Marquette Catholic High School celebrated Catholic Schools Week during the last week of January along with other Catholic high schools and middle schools across the nation. The student body kicked off the festivities on Sunday, January 26, by decorating the class hallways with themes such as galaxy (freshmen), Hawaii (sophomores), jungle (juniors), and Nickelodeon (seniors). Students enjoyed shortened periods, dressed-down days, and daily activities such as a talent show or teacher trivia to help promote school spirit.
A favorite of the staff was the All Schools’ Mass officiated by Father Kevin of St. Mary of the Immaculate Conception Parish. Marquette celebrated with Catholic middle schools within the Diocese of Gary. The service was held in the gym of the Marquette School Center.
The Marquette student body was fired up for the class v. class basketball games on Friday. The senior team, reigning champions over the other classes, battled the teacher team. Though the seniors won the coveted ‘Blazer’ award among the students, the team of teachers earned bragging rights from the whole school based on the final game.
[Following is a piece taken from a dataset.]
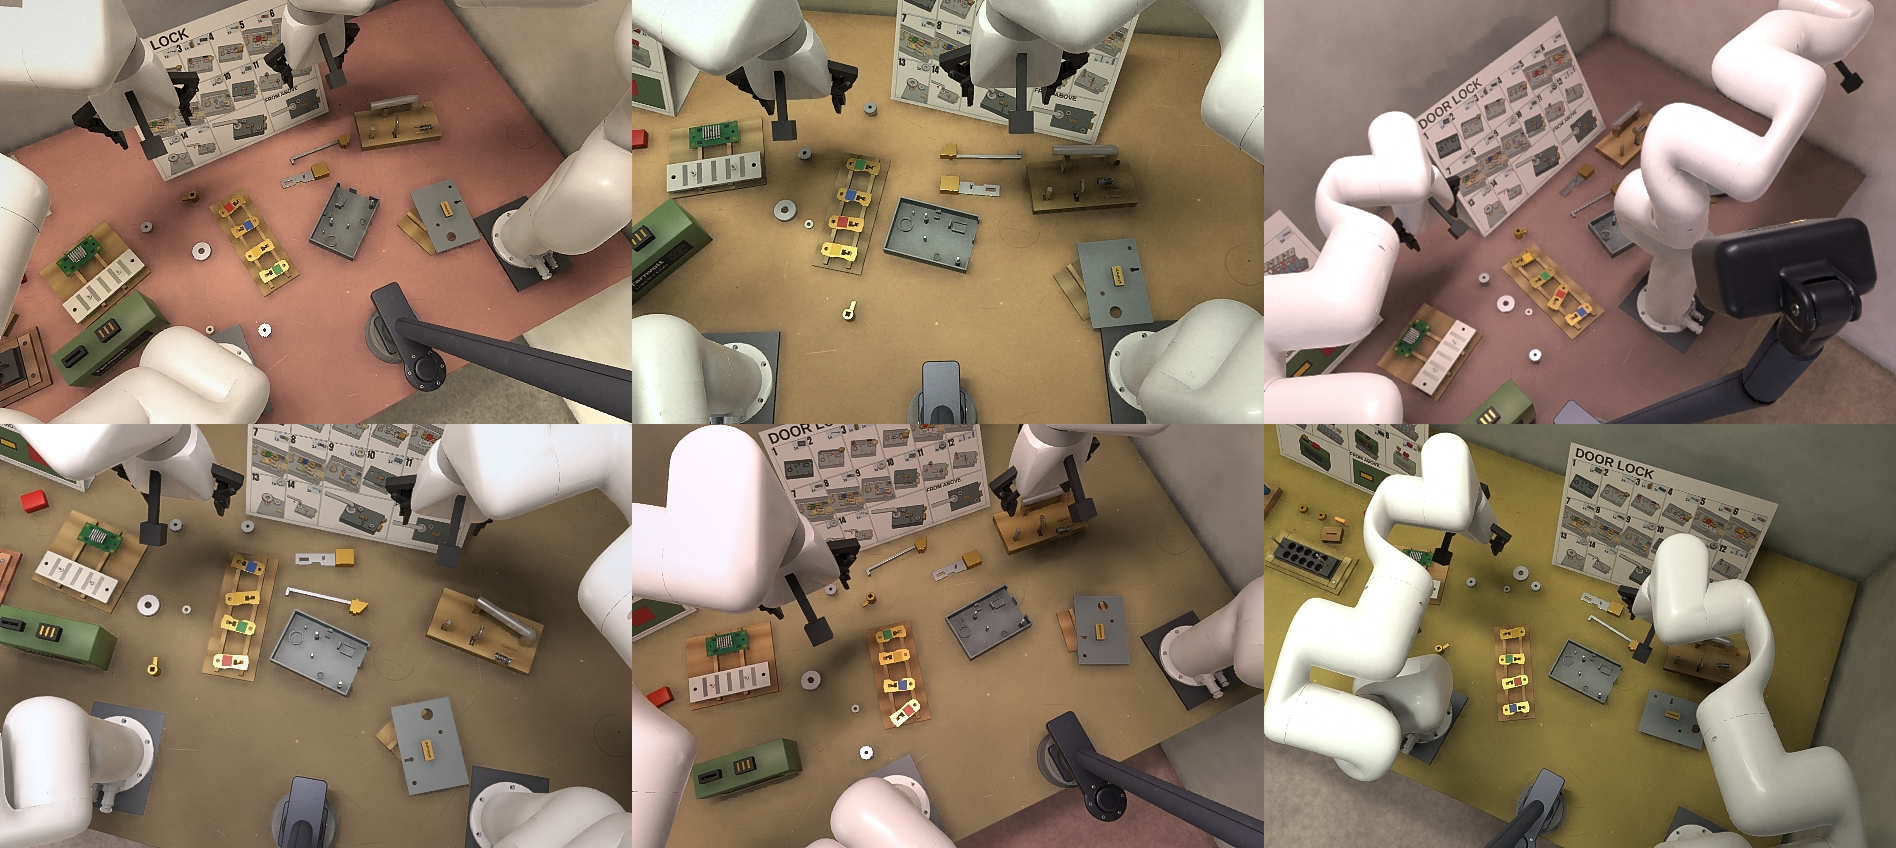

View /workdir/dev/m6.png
“It’s been great to see students and staff connect. It really shows that we can all accept new and different people when we have a common goal,” said Amanda Boyd, staff member and organizer of spirit week.
The National Honor Society at Marquette has also played its part in the school community over the last month. Orchestrated by sponsor Tracy Wagner, National Honor Society members volunteered with the American Red Cross on January 28 to host a blood drive at Marquette. According to the Red Cross staff on site, 32 units were collected in total from Marquette students, family, and friends.
Aside from this life-saving contribution, the National Honor Society hosted an Induction Ceremony for incoming members on February 5. According to Brad Collignon, the Chapter inducted 20 sophomores, three juniors, and two seniors to help the current members continue to reinforce the values of academics, character, leadership, and service.
Marquette Catholic High School rang in the new year with school spirit, both in fun and fraternity, and the staff and students aim to continue this enthusiasm through the end of the second semester.
After only three short years teaching at Marquette, Amanda Boyd, social studies teacher, has made quite the impact on her students. While at Marquette, she has taught subjects such as geography, history of the world, college-level economics, and U.S. government. Outside of the classroom, she has facilitated student government events such as school dances and Catholic Schools Week activities. The opportunity she has given her students to take on these responsibilities has pushed them to develop skills in leadership, organization, and communication.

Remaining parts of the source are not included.